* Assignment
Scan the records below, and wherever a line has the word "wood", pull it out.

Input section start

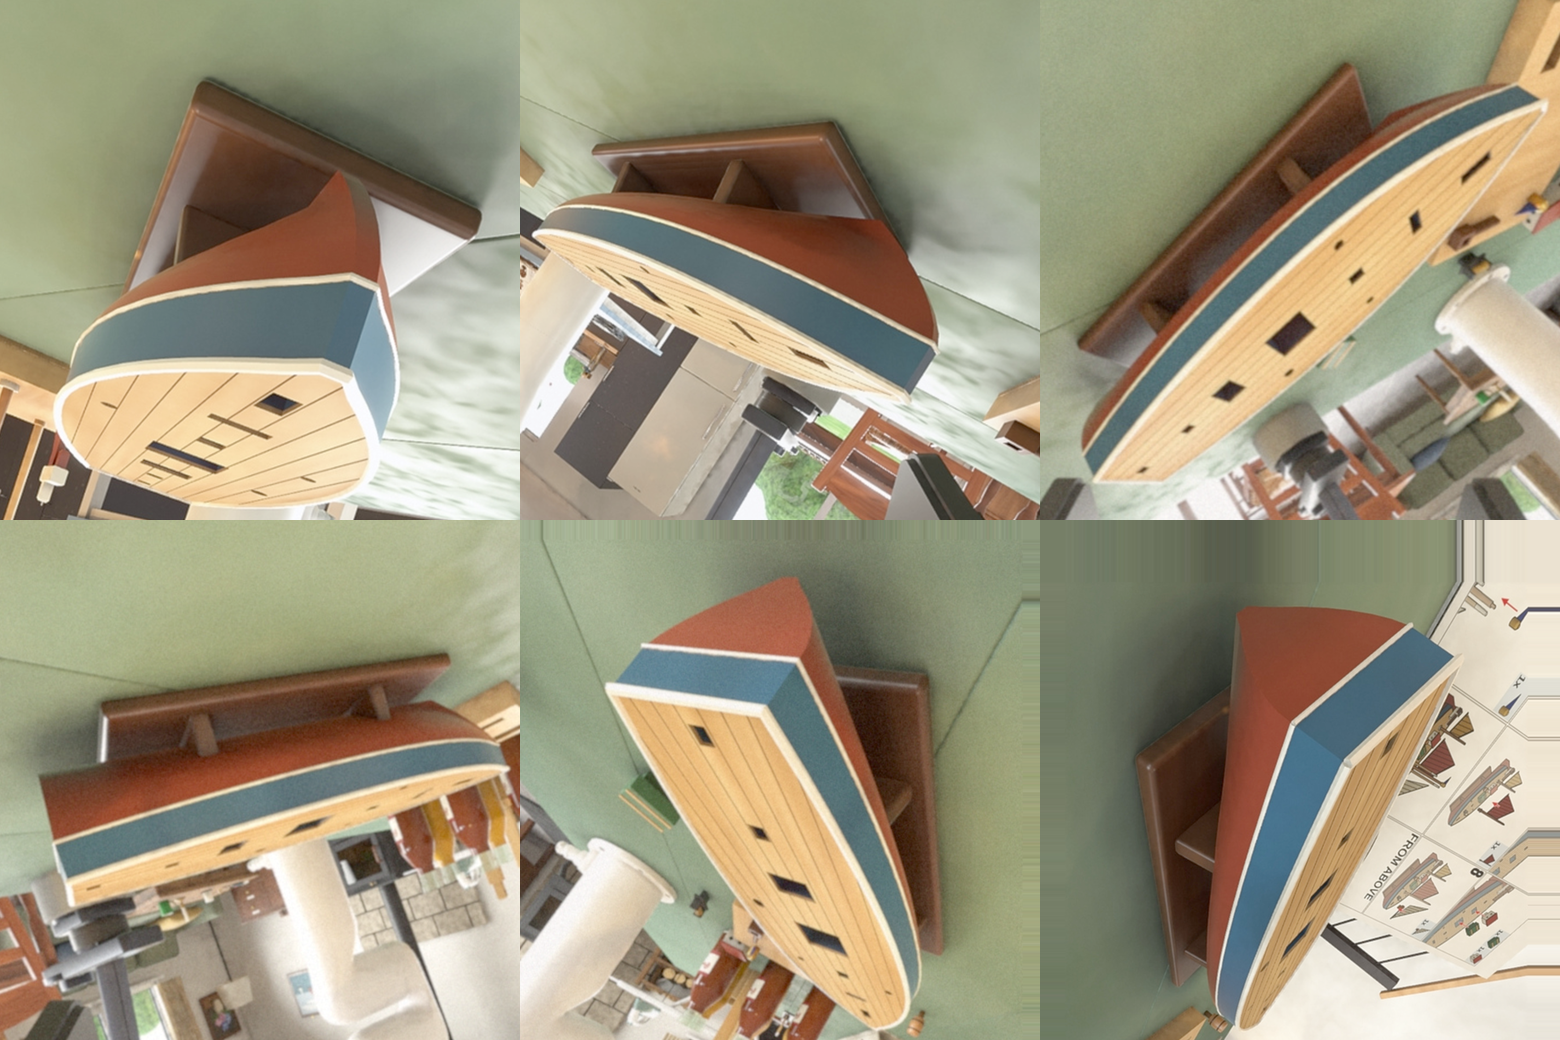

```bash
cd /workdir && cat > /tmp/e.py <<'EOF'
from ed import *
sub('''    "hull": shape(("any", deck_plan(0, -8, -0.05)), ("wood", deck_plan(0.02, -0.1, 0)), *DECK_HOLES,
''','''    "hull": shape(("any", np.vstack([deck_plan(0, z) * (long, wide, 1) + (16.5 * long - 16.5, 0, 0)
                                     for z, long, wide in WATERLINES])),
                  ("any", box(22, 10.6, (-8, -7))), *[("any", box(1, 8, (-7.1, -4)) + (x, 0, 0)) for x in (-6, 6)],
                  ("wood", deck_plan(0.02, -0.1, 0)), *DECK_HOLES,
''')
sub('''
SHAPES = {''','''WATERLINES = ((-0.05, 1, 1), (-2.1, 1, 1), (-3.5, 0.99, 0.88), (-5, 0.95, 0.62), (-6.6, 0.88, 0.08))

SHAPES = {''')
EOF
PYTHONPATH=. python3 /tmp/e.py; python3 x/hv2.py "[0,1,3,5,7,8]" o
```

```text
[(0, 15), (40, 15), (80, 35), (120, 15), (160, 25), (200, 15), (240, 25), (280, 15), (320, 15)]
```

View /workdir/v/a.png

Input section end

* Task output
sub('''    "hull": shape(("any", deck_plan(0, -8, -0.05)), ("wood", deck_plan(0.02, -0.1, 0)), *DECK_HOLES,
                  ("wood", deck_plan(0.02, -0.1, 0)), *DECK_HOLES,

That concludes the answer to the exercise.